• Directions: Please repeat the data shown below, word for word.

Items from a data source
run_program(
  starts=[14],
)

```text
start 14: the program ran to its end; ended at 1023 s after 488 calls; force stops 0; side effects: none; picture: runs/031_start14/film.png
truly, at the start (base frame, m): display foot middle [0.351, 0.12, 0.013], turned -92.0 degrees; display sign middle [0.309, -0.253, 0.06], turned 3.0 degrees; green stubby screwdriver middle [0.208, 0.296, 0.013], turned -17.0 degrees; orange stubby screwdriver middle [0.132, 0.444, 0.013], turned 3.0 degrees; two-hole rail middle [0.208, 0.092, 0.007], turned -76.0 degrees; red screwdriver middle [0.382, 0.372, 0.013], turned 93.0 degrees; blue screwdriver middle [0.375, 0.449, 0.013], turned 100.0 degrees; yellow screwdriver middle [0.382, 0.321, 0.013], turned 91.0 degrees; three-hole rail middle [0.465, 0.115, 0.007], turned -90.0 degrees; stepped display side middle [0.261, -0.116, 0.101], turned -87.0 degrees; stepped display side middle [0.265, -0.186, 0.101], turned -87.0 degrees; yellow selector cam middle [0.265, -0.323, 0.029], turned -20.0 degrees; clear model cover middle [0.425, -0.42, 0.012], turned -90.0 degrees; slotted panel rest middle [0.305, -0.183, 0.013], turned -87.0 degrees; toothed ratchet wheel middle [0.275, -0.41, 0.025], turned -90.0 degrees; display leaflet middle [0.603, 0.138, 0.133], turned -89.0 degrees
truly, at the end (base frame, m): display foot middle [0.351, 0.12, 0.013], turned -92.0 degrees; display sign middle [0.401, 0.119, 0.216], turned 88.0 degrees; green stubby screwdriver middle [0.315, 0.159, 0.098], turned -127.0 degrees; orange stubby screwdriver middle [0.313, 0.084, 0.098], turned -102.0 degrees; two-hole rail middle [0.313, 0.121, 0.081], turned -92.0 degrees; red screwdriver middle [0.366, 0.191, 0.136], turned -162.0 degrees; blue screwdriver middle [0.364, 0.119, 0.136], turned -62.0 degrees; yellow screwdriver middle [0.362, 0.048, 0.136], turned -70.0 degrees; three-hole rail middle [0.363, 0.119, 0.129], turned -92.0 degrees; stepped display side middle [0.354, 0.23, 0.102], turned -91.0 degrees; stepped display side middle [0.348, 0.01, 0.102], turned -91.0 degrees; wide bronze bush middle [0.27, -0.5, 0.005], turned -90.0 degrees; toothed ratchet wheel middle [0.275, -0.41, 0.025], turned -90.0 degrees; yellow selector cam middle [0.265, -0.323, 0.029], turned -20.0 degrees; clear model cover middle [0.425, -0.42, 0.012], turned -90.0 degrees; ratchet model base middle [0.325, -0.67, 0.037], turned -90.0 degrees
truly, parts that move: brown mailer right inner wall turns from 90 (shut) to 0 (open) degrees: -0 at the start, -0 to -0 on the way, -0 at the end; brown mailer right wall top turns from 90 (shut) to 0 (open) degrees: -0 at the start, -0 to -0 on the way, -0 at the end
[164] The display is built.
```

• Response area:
run_program(
  starts=[14],
)

```text
start 14: the program ran to its end; ended at 1023 s after 488 calls; force stops 0; side effects: none; picture: runs/031_start14/film.png
truly, at the start (base frame, m): display foot middle [0.351, 0.12, 0.013], turned -92.0 degrees; display sign middle [0.309, -0.253, 0.06], turned 3.0 degrees; green stubby screwdriver middle [0.208, 0.296, 0.013], turned -17.0 degrees; orange stubby screwdriver middle [0.132, 0.444, 0.013], turned 3.0 degrees; two-hole rail middle [0.208, 0.092, 0.007], turned -76.0 degrees; red screwdriver middle [0.382, 0.372, 0.013], turned 93.0 degrees; blue screwdriver middle [0.375, 0.449, 0.013], turned 100.0 degrees; yellow screwdriver middle [0.382, 0.321, 0.013], turned 91.0 degrees; three-hole rail middle [0.465, 0.115, 0.007], turned -90.0 degrees; stepped display side middle [0.261, -0.116, 0.101], turned -87.0 degrees; stepped display side middle [0.265, -0.186, 0.101], turned -87.0 degrees; yellow selector cam middle [0.265, -0.323, 0.029], turned -20.0 degrees; clear model cover middle [0.425, -0.42, 0.012], turned -90.0 degrees; slotted panel rest middle [0.305, -0.183, 0.013], turned -87.0 degrees; toothed ratchet wheel middle [0.275, -0.41, 0.025], turned -90.0 degrees; display leaflet middle [0.603, 0.138, 0.133], turned -89.0 degrees
truly, at the end (base frame, m): display foot middle [0.351, 0.12, 0.013], turned -92.0 degrees; display sign middle [0.401, 0.119, 0.216], turned 88.0 degrees; green stubby screwdriver middle [0.315, 0.159, 0.098], turned -127.0 degrees; orange stubby screwdriver middle [0.313, 0.084, 0.098], turned -102.0 degrees; two-hole rail middle [0.313, 0.121, 0.081], turned -92.0 degrees; red screwdriver middle [0.366, 0.191, 0.136], turned -162.0 degrees; blue screwdriver middle [0.364, 0.119, 0.136], turned -62.0 degrees; yellow screwdriver middle [0.362, 0.048, 0.136], turned -70.0 degrees; three-hole rail middle [0.363, 0.119, 0.129], turned -92.0 degrees; stepped display side middle [0.354, 0.23, 0.102], turned -91.0 degrees; stepped display side middle [0.348, 0.01, 0.102], turned -91.0 degrees; wide bronze bush middle [0.27, -0.5, 0.005], turned -90.0 degrees; toothed ratchet wheel middle [0.275, -0.41, 0.025], turned -90.0 degrees; yellow selector cam middle [0.265, -0.323, 0.029], turned -20.0 degrees; clear model cover middle [0.425, -0.42, 0.012], turned -90.0 degrees; ratchet model base middle [0.325, -0.67, 0.037], turned -90.0 degrees
truly, parts that move: brown mailer right inner wall turns from 90 (shut) to 0 (open) degrees: -0 at the start, -0 to -0 on the way, -0 at the end; brown mailer right wall top turns from 90 (shut) to 0 (open) degrees: -0 at the start, -0 to -0 on the way, -0 at the end
[164] The display is built.
```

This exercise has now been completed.